Republicans Are About Big, Authoritarian Government

CNN.com - Report: Bush eased domestic spy rules after 9/11 - Dec 16, 2005

The Republicans constantly accuse the Democrats of being about big, inefficient government. They point to social welfare programs as the prime example of government waste and argue that the size and role of the federal government should be reduced. Then we learn that Bush approved domestic spying by the government on American citizens with virtually no legal oversight. Doesn't sound like a smaller role for the government, does it?

This apparent inconsistency can be understood as follows: both Democrats and Republicans want "big government," but they want it in very different ways. Both forms of "big government" have pros and cons.

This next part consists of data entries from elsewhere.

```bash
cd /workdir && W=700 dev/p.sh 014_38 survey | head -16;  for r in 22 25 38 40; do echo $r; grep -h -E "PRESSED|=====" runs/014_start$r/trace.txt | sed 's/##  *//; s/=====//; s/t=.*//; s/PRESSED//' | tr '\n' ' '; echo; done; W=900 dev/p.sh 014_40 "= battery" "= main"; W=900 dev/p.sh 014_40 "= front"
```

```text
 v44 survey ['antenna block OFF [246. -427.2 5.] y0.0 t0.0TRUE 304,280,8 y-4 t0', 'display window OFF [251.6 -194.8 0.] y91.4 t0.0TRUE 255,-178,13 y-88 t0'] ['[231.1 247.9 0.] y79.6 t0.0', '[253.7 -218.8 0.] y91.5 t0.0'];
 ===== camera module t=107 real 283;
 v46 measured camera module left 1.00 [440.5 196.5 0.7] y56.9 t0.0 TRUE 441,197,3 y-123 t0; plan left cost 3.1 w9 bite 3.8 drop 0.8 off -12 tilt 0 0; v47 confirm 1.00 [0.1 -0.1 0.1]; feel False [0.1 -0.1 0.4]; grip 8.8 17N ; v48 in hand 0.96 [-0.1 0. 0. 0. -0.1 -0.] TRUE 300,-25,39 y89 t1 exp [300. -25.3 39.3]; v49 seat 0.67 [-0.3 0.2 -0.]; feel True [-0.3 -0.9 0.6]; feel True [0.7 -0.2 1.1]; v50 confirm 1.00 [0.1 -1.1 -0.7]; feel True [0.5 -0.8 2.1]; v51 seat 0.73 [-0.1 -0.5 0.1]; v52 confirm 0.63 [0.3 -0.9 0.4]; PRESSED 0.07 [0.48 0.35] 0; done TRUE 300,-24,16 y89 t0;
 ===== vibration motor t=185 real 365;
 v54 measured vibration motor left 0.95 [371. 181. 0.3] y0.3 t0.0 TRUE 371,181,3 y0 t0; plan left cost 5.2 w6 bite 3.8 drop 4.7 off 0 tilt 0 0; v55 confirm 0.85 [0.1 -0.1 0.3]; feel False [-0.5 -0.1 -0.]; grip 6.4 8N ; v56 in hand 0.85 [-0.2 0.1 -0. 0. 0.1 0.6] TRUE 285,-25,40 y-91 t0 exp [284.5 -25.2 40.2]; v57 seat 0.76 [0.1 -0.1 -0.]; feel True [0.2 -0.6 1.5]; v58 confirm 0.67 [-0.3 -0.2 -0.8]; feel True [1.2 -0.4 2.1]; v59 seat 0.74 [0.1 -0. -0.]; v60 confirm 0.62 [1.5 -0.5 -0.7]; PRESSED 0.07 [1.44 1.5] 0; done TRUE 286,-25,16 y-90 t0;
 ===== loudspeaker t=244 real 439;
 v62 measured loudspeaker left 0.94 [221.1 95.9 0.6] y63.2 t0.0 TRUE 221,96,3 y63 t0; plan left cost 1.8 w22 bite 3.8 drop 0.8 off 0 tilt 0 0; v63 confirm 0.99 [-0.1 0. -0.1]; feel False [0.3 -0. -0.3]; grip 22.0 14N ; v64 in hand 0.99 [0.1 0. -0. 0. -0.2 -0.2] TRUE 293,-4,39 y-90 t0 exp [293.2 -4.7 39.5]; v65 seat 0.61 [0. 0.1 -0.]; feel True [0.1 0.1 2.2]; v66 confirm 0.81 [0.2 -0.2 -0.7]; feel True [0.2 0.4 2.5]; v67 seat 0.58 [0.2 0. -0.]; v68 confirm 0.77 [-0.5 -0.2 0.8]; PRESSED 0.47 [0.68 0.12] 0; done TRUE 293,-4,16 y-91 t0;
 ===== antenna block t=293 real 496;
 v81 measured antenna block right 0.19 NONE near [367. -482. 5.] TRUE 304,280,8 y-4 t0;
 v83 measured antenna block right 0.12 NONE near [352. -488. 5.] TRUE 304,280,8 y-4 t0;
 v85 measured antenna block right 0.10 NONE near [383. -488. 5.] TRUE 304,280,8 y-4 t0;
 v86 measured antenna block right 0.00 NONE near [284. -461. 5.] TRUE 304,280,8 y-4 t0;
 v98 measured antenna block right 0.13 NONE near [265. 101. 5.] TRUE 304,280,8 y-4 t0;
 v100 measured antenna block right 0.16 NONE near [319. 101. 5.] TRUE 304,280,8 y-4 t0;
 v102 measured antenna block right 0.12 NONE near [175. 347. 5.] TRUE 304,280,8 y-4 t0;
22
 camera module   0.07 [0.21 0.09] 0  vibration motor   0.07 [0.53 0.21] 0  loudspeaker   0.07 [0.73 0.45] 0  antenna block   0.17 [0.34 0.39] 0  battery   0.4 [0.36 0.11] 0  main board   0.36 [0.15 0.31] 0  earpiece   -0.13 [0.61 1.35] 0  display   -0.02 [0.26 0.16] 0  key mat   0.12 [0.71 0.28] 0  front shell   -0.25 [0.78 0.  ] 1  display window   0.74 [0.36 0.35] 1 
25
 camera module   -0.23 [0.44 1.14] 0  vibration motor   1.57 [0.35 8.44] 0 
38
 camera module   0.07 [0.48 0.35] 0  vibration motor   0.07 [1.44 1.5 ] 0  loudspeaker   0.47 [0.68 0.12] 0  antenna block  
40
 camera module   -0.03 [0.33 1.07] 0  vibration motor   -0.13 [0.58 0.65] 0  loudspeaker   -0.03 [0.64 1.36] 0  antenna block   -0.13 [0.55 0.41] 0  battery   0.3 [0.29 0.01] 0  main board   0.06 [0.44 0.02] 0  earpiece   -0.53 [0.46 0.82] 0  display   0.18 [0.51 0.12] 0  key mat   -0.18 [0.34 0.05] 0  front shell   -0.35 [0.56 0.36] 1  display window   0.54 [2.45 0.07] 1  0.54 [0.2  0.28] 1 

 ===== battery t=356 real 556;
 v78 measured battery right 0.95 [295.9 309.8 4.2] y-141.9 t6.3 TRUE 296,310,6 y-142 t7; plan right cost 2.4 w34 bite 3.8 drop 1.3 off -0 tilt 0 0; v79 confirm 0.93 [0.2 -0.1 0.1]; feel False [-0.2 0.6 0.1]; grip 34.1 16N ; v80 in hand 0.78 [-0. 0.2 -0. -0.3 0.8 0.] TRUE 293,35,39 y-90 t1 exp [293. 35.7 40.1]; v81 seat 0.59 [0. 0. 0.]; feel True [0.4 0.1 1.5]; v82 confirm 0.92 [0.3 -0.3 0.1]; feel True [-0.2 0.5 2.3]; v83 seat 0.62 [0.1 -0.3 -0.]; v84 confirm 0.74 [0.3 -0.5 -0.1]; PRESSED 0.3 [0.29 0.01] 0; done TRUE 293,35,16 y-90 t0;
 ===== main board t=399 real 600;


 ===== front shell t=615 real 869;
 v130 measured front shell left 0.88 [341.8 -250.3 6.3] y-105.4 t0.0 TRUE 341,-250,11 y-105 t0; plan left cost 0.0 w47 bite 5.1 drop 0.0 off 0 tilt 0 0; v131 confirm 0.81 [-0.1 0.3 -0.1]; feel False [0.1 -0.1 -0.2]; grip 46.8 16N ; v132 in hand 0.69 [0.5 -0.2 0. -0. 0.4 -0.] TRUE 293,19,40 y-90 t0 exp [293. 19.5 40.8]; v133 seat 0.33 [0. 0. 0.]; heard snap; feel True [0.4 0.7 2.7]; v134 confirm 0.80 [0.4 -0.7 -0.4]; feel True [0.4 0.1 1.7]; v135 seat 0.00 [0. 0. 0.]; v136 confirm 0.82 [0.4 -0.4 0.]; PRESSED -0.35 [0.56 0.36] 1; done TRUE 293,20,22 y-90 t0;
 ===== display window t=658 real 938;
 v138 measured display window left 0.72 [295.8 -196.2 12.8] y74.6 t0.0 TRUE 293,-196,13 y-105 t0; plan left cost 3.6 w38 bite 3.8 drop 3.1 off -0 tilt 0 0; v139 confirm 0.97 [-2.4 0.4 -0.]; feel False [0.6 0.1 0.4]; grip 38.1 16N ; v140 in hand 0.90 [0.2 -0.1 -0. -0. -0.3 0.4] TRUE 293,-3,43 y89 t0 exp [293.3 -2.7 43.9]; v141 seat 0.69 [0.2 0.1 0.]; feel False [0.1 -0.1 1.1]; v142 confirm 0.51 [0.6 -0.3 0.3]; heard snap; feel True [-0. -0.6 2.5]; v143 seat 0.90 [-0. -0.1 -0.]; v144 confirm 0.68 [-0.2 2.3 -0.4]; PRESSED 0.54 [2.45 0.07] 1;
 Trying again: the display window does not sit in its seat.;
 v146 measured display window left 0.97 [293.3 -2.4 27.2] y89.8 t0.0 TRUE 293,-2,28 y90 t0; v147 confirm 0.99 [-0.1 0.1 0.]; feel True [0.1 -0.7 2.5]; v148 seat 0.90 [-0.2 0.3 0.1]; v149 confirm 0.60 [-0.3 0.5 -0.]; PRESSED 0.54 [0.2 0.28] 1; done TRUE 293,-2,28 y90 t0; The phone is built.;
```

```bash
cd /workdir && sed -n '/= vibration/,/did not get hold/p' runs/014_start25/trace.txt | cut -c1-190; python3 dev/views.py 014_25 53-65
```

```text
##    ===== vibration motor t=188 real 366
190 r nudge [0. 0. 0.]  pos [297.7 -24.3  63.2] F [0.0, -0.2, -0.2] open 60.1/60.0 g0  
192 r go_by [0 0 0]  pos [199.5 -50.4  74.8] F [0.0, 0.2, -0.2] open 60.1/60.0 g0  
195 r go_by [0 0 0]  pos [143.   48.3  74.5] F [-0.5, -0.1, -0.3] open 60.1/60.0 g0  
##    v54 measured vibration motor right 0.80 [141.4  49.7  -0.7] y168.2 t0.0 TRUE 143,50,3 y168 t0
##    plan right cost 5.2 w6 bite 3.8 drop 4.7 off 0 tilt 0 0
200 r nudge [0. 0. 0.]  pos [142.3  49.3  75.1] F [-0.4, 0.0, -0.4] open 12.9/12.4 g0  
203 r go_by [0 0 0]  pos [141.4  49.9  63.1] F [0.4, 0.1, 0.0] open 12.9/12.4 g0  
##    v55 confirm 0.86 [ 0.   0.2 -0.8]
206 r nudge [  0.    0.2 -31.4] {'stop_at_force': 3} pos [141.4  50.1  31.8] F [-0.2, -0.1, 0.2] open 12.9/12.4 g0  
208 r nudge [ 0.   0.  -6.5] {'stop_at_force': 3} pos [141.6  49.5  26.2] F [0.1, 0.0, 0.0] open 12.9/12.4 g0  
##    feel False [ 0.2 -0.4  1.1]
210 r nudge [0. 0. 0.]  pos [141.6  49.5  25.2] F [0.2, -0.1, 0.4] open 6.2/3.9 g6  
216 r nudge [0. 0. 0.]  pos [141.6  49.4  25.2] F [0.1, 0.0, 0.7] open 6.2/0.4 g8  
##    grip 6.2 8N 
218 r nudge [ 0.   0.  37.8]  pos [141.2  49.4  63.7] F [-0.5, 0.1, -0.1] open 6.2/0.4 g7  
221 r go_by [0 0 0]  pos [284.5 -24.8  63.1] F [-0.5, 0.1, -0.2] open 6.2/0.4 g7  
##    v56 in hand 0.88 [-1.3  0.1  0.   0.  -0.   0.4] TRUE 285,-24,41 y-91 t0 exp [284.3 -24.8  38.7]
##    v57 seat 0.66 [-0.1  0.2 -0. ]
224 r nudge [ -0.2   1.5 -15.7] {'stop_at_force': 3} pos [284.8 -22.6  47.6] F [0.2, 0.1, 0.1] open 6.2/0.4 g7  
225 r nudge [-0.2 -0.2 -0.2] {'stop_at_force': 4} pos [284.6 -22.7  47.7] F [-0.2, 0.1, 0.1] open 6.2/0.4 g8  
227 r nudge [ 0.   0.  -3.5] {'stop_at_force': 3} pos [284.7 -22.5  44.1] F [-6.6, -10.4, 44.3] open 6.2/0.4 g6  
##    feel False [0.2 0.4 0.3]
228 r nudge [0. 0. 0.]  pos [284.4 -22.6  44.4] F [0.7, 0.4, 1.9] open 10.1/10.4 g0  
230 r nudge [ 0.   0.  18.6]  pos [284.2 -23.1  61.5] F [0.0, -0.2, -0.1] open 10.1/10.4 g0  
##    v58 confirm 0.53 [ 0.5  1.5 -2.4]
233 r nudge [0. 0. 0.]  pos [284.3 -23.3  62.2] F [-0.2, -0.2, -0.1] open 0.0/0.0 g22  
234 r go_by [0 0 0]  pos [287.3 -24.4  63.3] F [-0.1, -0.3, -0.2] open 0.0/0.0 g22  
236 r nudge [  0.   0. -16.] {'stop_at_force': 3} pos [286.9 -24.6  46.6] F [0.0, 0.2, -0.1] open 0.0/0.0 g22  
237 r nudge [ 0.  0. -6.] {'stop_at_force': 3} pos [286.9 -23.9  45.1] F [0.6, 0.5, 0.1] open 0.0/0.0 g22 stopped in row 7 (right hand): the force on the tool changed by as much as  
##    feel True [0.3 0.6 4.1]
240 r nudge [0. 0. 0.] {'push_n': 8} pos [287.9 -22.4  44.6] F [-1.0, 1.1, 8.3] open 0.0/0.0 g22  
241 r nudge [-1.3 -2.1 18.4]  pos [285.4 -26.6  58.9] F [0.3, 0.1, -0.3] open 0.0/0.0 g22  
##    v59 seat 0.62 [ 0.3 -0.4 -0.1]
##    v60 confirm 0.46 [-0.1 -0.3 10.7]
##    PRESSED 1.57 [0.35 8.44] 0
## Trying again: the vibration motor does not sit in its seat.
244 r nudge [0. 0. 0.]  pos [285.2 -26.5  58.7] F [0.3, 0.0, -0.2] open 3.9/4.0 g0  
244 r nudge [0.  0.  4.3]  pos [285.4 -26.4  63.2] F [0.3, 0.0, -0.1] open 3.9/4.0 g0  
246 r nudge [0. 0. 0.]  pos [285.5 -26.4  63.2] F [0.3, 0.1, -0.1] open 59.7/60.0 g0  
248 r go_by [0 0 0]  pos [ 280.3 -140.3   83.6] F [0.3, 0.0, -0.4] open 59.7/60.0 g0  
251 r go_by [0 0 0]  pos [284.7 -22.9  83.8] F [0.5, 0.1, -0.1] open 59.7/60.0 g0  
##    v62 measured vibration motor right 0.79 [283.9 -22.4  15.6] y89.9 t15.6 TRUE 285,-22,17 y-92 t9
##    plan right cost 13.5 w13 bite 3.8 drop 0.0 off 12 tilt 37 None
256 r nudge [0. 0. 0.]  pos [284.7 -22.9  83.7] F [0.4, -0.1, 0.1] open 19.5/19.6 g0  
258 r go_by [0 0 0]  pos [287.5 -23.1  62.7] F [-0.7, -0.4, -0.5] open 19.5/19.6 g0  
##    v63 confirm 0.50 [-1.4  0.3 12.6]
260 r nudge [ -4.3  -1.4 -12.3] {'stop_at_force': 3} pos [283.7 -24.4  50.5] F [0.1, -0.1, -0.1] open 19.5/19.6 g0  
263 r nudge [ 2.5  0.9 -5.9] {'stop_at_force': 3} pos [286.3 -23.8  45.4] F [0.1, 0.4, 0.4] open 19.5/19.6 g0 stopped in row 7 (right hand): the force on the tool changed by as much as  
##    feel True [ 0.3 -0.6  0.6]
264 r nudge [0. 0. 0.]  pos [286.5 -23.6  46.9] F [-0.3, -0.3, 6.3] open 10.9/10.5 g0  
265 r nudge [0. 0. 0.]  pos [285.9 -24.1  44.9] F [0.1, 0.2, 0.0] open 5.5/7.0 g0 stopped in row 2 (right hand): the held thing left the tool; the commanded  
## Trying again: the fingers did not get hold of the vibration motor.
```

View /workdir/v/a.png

Both raise important moral questions.

For Democrats, the role of government is to promote civility, help those who are less fortunate, and minimize exploitation by corporate America. Can this be wasteful? You bet. Can this raise interesting moral issues about society's obligation to help those who may attempt to cheat the system? Certainly. Can this interfere with the free market? Absolutely.

For Republicans, the role of government is primarily about imperialism in the guise of "national defense" and social control. Without a strong federal government, Iraq doesn't happen. Without a strong government, spying on American citizens wouldn't be possible. Republicans depend on military might to provide American businesses with an unfair advantage abroad and to maintain control of the masses at home.

If one had to pick one of these positions and argue that it represented a moral choice, I believe that the decision would be fairly obvious. Of course, this would be an artificial choice, neglecting possibilities between these two polarities.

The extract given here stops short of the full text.